Although the trial remains blinded to the Company, accumulated safety data to date indicates a potentially favorable drug safety profile without hepatotoxicity and possible positive clinical effects. There are now subjects treated for more than one year and in some cases, two years. To date, 15 subjects have completed at least 12 cycles of treatment (each cycle is 28 days of treatment) of which two completed 24 cycles. The Company anticipates data release to occur in 2H2018.

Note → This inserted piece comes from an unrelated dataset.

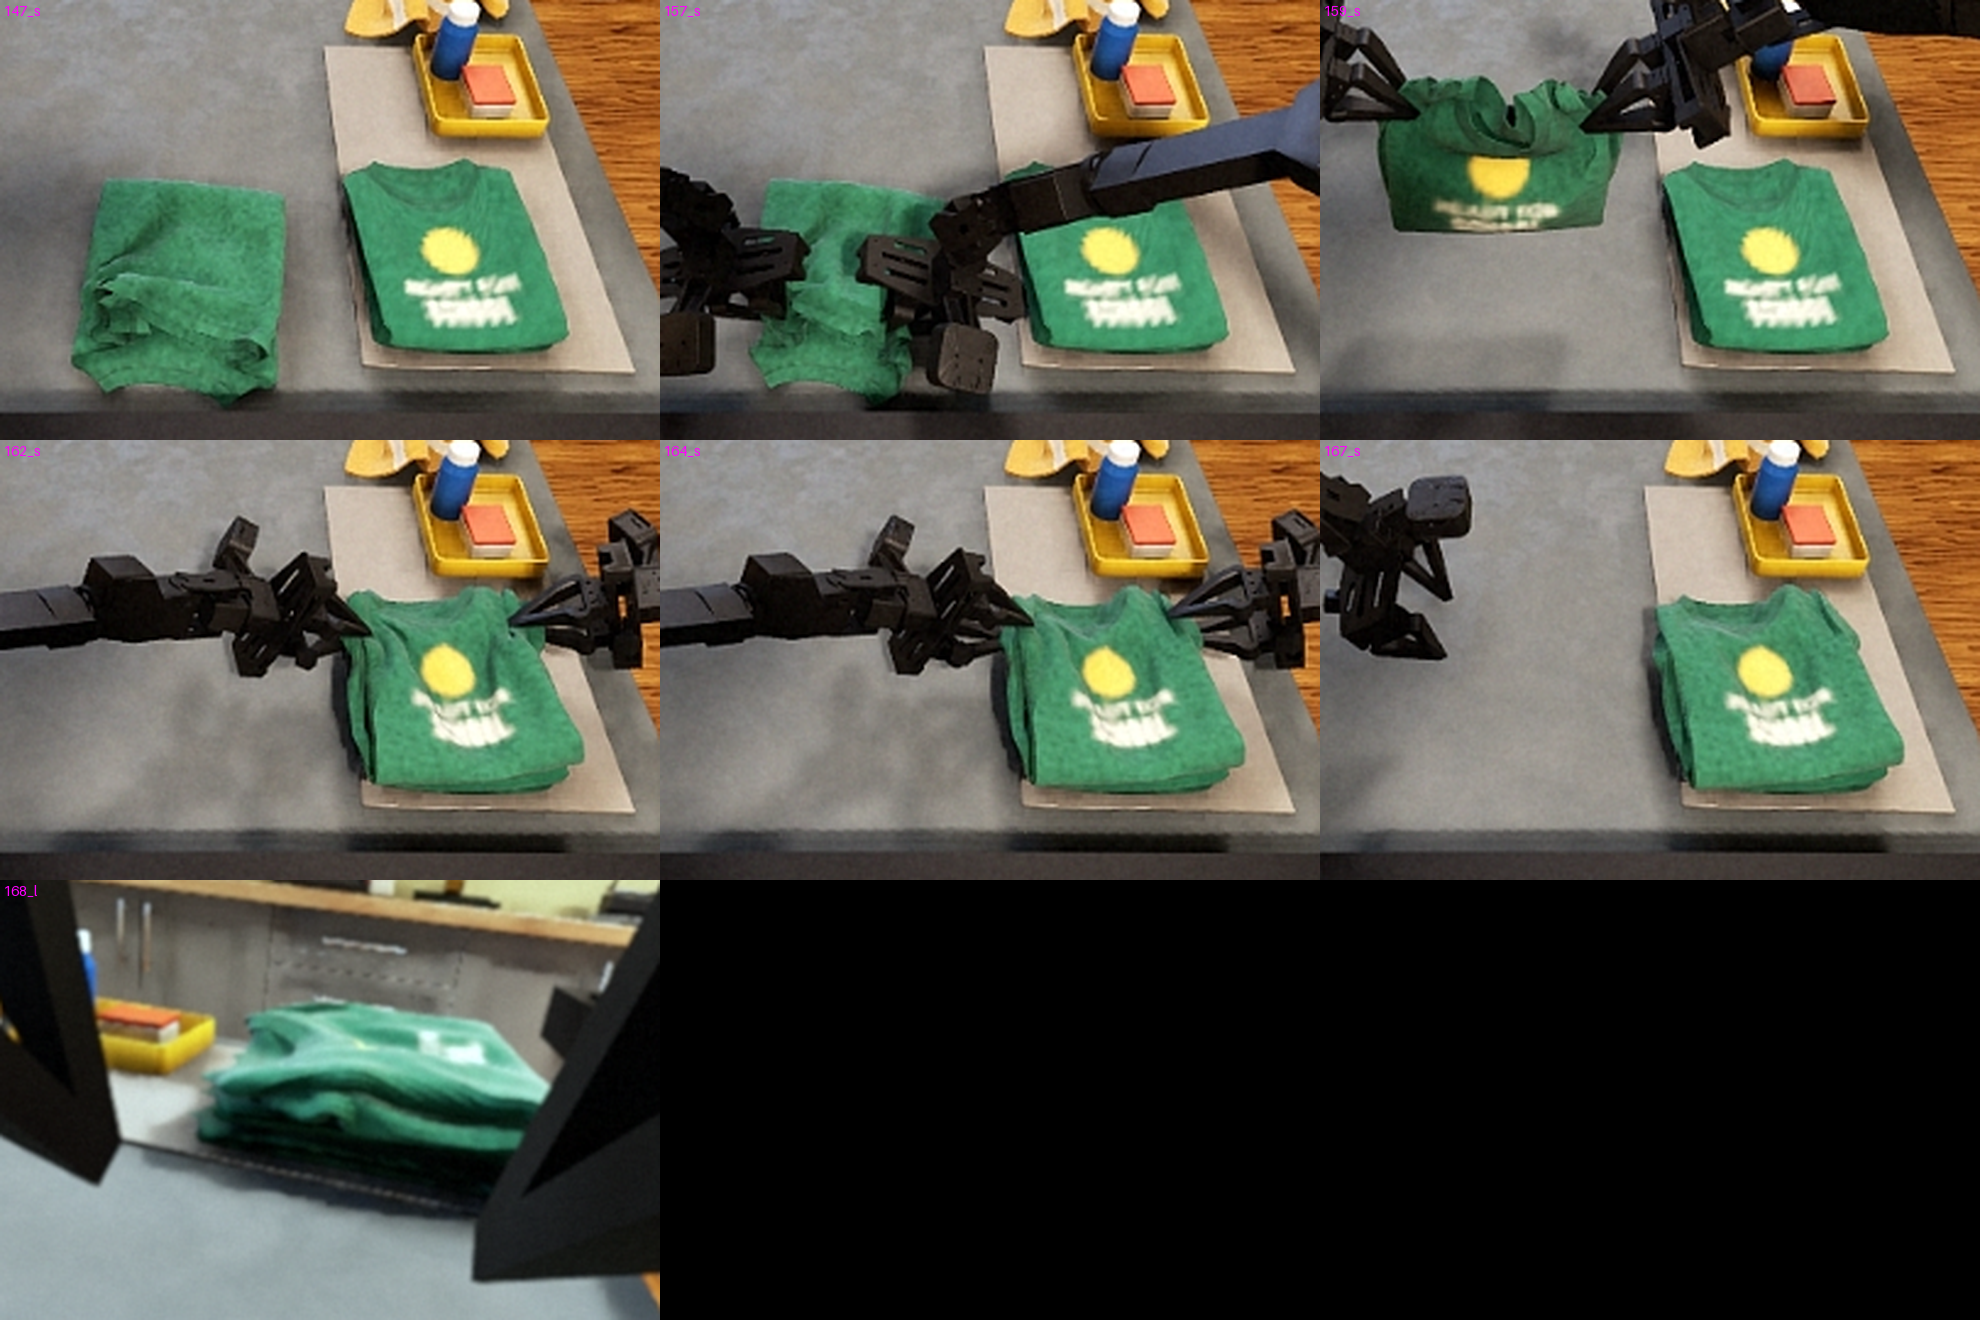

Can-Fite CEO Dr. Pnina Fishman commented, "We are pleased with the progress so far in our clinical trial for Namodenoson for the treatment of advanced HCC, the third leading cause of cancer deaths worldwide, and look forward to data release later in 2018."

Can-Fite received Orphan Drug Designation for Namodenoson in Europe and the U.S., as well as Fast Track Status in the U.S. as a second line treatment for HCC.

About Namodenoson

Namodenoson is a small orally bioavailable drug that binds with high affinity and selectivity to the A3 adenosine receptor (A3AR). Namodenoson is being evaluated in Phase II trials for two indications, as a second line treatment for hepatocellular carcinoma, and as a treatment for non-alcoholic fatty liver disease (NAFLD) and non-alcoholic steatohepatitis (NASH). A3AR is highly expressed in diseased cells whereas low expression is found in normal cells. This differential effect accounts for the excellent safety profile of the drug.